It is so easy to lose control. We are just so sinful by nature and we always run to find something that will fill us up inside; instead of the Father’s love. The last few weeks, I have put a new vigor into my diet. Now, for most folks, they need to lose a little weight to be healthy and look good in that bathing suit. I need to lose weight because, if I don’t, it will literally, lead to my death. I have a couple of health conditions; that if I am carrying too much weight, will lead to my destruction. When I was diagnosed with these conditions, it was really hard to put my old Italian buffet style appetite to rest. I struggled with the portions, the meal times, the blandness of the food and the expense and inconvenience of portioning EVERYTHING. I grew tired of it. You see, I never looked at it as a lifestyle change. I tried to put the new food in the old way of thinking and that just didn’t work. I failed in my first attempt at being healthier. It just seemed that I was doomed under the “old ways” of thinking. So, a couple of days ago, I was having my “together time” with the Lord and I was praying for God to help me with my diet and my commitment. As I was pouring my heart out to the Lord, I ran across this verse in the book of Romans. Here is the verse : Romans 7:6 “But now we are released from the law, having died to that which held us captive, so that we serve in the new way of the Spirit and not in the old way of the written code. ”

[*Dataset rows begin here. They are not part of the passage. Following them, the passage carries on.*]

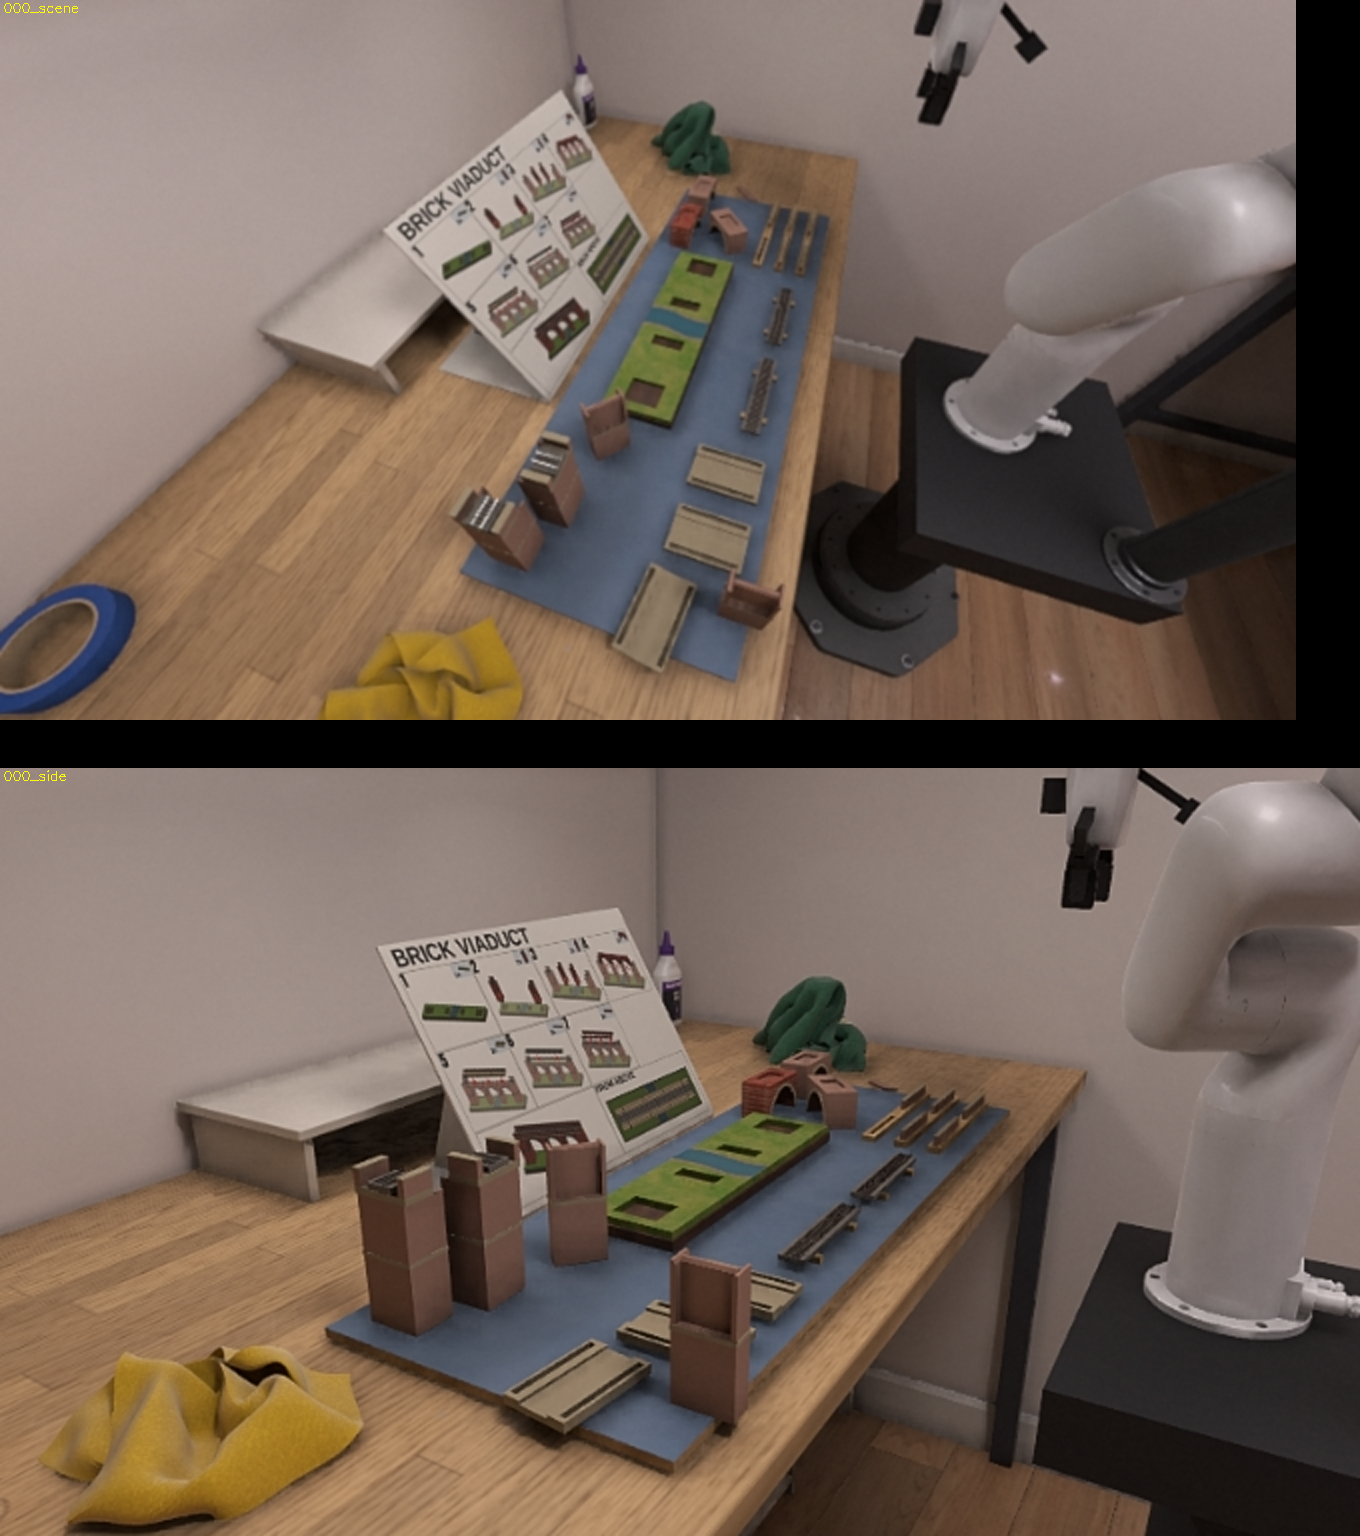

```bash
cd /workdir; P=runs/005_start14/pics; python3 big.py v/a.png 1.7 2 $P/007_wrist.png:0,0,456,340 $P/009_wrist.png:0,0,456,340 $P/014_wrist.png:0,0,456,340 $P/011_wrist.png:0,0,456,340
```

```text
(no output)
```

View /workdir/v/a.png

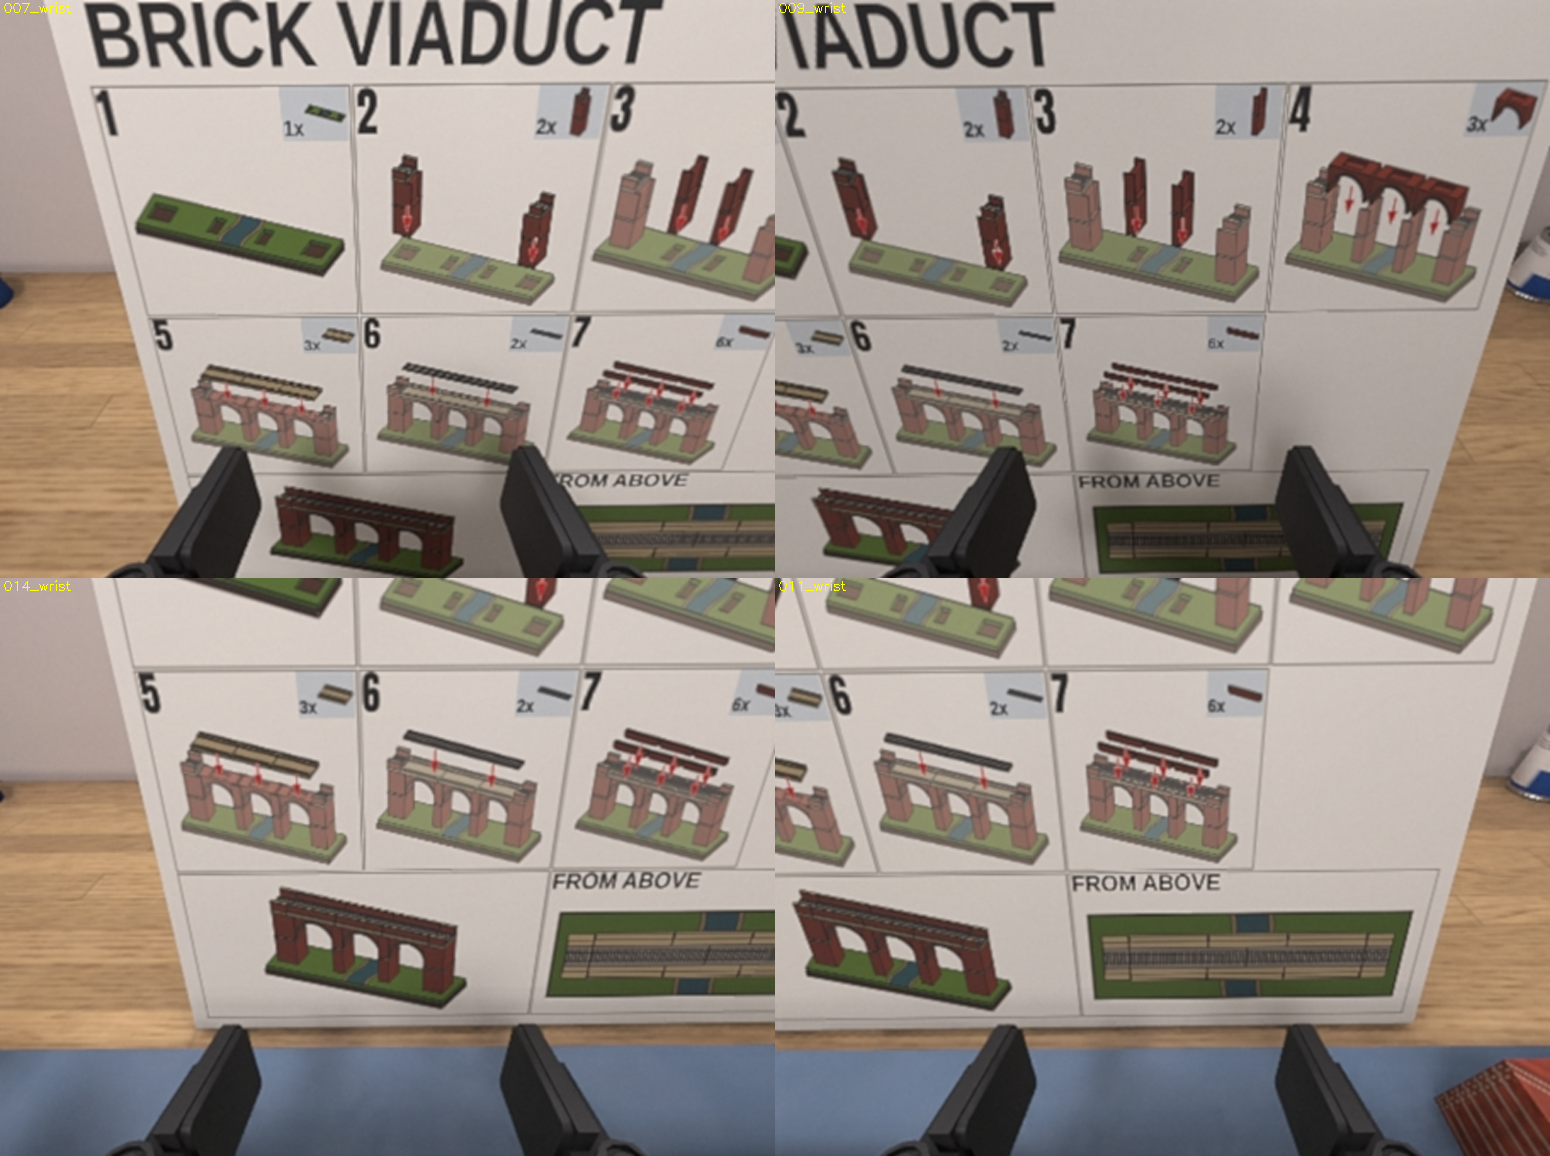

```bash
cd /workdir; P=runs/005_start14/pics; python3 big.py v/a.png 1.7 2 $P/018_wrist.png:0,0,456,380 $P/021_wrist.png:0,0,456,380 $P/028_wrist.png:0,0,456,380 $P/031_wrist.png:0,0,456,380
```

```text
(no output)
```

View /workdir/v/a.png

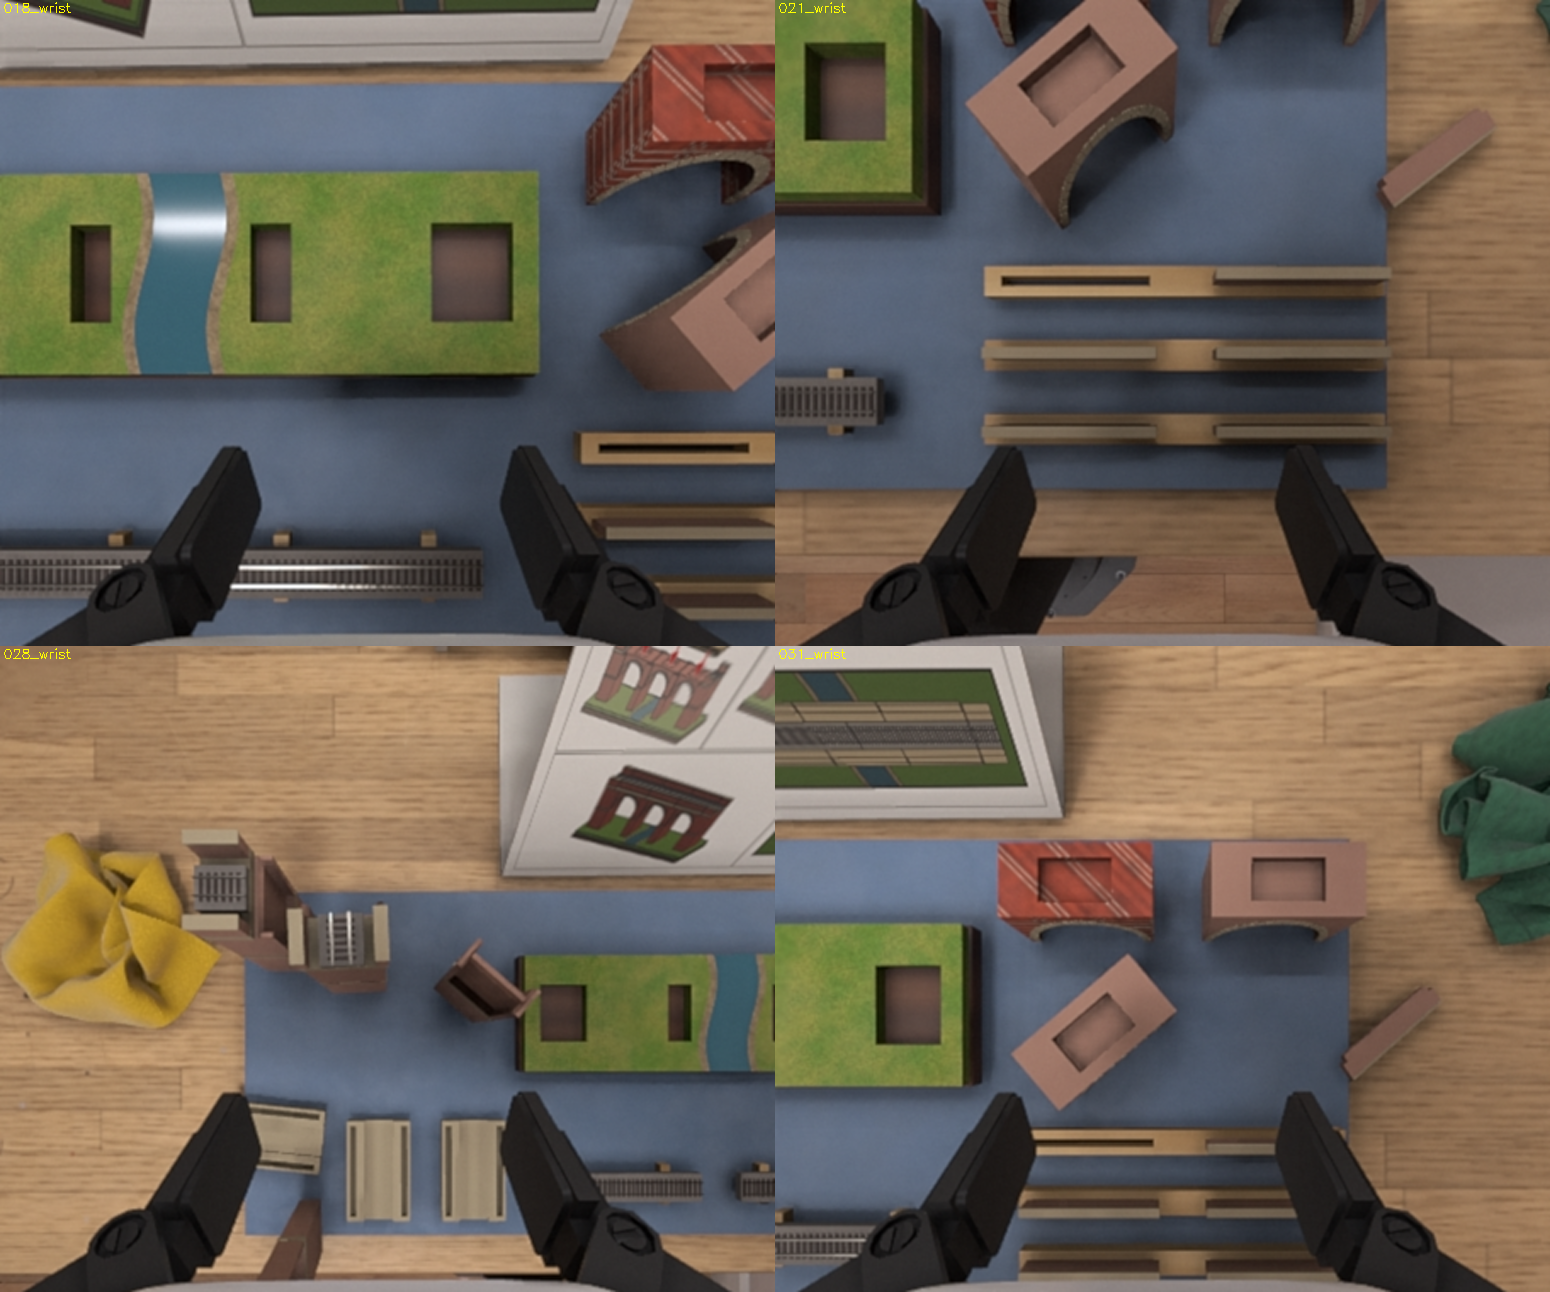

God is telling me, through Paul’s letter to the Romans, that I am no longer a slave to my sin. I have been released from that gluttony because I have accepted Jesus Christ as my savior with the Holy Spirit firmly taking up residence there in. You know what people; when we ask forgiveness of our sins, we then need to turn from that sin and live anew in the Spirit. Because of Christ’s work on the cross, I no longer feel doomed to repeat my sin of gluttony; over and over and over again. I have been set free of those chains and now have a choice to walk a more excellent path. I know it will be hard. I know I will struggle; but my strength is not my own. The Creator of heaven and earth is always there to guide me through the rough seas and bring me safely to the harbor. I began to live a healthier life and have victory over this sin, when I realized I was doing it in my own power and that never works; at least not for me. When I get upset at my self for a little setback, I try to remember the words of Jesus in 2 Corinthians 12:9 “My grace is sufficient for you, for my power is made perfect in weakness.” Hey, when I fail, Jesus’ grace is there for me. We need to realize that we are weak and He is strong. If you are struggling with your weight, or a sin that is weighing heavy on your mind, please do this for yourself right now: Stop what you are doing and pray these 2 things. #1 Ask for forgiveness of that sin and strength to turn away from it. #2 Ask the Lord to show you how it is ok to be weak, because Christ’s grace is sufficient for you.
If you need some prayer, please feel free to leave a comment and I will pray for you and your struggle
God bless you all. You truly are an inspiration to me.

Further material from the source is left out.